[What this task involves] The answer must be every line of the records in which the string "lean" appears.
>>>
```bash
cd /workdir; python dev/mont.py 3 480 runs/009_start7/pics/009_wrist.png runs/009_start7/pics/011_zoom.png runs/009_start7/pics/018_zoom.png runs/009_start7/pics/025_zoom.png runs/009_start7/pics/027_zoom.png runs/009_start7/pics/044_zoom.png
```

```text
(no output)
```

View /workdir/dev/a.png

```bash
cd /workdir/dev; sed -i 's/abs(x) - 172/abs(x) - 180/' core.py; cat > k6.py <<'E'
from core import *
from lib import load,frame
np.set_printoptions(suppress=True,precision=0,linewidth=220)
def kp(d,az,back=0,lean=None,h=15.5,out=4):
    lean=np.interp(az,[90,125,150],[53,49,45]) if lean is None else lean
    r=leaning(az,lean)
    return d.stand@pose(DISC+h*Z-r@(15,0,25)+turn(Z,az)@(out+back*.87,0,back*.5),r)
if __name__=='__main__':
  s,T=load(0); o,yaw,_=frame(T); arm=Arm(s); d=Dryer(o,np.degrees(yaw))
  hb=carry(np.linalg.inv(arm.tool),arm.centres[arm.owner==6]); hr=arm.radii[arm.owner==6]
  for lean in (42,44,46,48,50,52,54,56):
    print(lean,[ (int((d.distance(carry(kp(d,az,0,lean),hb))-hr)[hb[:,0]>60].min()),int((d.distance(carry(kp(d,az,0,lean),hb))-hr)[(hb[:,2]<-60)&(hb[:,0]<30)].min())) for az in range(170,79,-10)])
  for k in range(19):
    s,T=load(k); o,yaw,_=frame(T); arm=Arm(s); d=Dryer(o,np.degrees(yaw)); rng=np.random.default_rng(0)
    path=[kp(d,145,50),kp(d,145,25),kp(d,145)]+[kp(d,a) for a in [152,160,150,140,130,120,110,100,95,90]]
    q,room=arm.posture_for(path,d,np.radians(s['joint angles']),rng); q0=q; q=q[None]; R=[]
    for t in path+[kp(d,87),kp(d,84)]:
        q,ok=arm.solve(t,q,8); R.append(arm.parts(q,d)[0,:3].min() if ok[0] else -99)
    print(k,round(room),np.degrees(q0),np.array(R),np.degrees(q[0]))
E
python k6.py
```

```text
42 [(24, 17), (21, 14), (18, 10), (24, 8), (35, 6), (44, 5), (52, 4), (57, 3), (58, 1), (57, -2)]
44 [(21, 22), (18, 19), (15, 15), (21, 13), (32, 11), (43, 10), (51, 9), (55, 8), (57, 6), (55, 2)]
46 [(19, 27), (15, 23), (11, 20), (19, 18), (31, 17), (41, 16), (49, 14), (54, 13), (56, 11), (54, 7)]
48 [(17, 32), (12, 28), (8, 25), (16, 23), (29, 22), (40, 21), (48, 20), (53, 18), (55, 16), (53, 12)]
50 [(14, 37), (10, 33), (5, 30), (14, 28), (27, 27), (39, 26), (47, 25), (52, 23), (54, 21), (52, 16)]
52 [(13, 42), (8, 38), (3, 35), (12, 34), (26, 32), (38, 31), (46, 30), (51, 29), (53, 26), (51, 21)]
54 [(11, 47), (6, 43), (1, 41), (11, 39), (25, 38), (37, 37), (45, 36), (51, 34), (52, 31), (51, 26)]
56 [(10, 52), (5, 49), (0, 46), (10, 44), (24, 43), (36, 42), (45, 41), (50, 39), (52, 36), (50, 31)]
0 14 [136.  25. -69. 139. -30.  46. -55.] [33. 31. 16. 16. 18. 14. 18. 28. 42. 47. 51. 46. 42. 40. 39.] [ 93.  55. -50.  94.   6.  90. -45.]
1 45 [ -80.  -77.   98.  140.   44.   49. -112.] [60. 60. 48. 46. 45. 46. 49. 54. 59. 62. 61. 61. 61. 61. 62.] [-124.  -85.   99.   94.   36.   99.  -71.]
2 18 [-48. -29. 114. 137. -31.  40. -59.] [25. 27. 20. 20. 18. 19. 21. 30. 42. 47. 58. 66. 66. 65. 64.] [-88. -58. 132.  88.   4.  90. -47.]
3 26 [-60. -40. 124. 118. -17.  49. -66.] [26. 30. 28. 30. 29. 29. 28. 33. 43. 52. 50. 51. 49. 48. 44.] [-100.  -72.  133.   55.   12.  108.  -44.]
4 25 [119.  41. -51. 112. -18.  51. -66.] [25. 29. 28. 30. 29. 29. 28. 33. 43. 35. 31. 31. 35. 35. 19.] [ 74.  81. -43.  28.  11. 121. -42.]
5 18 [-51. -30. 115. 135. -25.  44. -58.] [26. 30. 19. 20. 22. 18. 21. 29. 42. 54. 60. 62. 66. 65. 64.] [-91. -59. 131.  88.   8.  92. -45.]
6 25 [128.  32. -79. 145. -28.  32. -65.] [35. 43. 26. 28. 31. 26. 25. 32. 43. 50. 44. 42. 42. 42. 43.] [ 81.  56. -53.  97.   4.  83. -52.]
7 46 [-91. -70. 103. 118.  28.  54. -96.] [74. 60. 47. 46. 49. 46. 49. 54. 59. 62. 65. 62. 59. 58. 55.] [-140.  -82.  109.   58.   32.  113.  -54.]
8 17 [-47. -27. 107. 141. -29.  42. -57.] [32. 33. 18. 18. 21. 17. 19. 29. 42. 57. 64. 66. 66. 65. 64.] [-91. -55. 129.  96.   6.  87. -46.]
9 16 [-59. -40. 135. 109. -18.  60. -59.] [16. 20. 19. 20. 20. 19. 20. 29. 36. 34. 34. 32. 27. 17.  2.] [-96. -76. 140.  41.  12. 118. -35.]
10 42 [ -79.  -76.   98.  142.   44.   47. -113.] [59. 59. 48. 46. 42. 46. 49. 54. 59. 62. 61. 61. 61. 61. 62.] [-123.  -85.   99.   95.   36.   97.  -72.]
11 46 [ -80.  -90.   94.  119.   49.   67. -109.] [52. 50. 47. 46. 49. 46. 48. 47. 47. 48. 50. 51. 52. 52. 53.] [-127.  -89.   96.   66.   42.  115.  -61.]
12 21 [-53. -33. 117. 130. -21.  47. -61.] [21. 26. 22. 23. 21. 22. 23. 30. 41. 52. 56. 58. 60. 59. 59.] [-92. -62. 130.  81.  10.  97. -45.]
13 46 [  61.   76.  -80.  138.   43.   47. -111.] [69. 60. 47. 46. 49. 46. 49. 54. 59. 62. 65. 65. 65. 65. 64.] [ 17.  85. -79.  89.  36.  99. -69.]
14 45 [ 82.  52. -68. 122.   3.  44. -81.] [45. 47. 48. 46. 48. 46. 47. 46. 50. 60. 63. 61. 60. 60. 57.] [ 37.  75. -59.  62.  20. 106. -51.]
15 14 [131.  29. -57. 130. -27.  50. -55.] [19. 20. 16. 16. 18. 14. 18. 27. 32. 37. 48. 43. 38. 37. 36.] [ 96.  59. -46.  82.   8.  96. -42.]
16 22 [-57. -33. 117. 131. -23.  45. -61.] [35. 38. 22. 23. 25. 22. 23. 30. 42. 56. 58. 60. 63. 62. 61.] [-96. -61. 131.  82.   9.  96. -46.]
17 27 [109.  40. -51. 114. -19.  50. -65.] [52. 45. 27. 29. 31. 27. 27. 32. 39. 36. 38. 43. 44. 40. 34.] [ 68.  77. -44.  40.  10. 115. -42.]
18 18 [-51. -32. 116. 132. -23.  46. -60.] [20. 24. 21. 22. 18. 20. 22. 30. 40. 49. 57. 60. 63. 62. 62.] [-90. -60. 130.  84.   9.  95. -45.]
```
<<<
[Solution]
def kp(d,az,back=0,lean=None,h=15.5,out=4):
    lean=np.interp(az,[90,125,150],[53,49,45]) if lean is None else lean
    r=leaning(az,lean)
  for lean in (42,44,46,48,50,52,54,56):
    print(lean,[ (int((d.distance(carry(kp(d,az,0,lean),hb))-hr)[hb[:,0]>60].min()),int((d.distance(carry(kp(d,az,0,lean),hb))-hr)[(hb[:,2]<-60)&(hb[:,0]<30)].min())) for az in range(170,79,-10)])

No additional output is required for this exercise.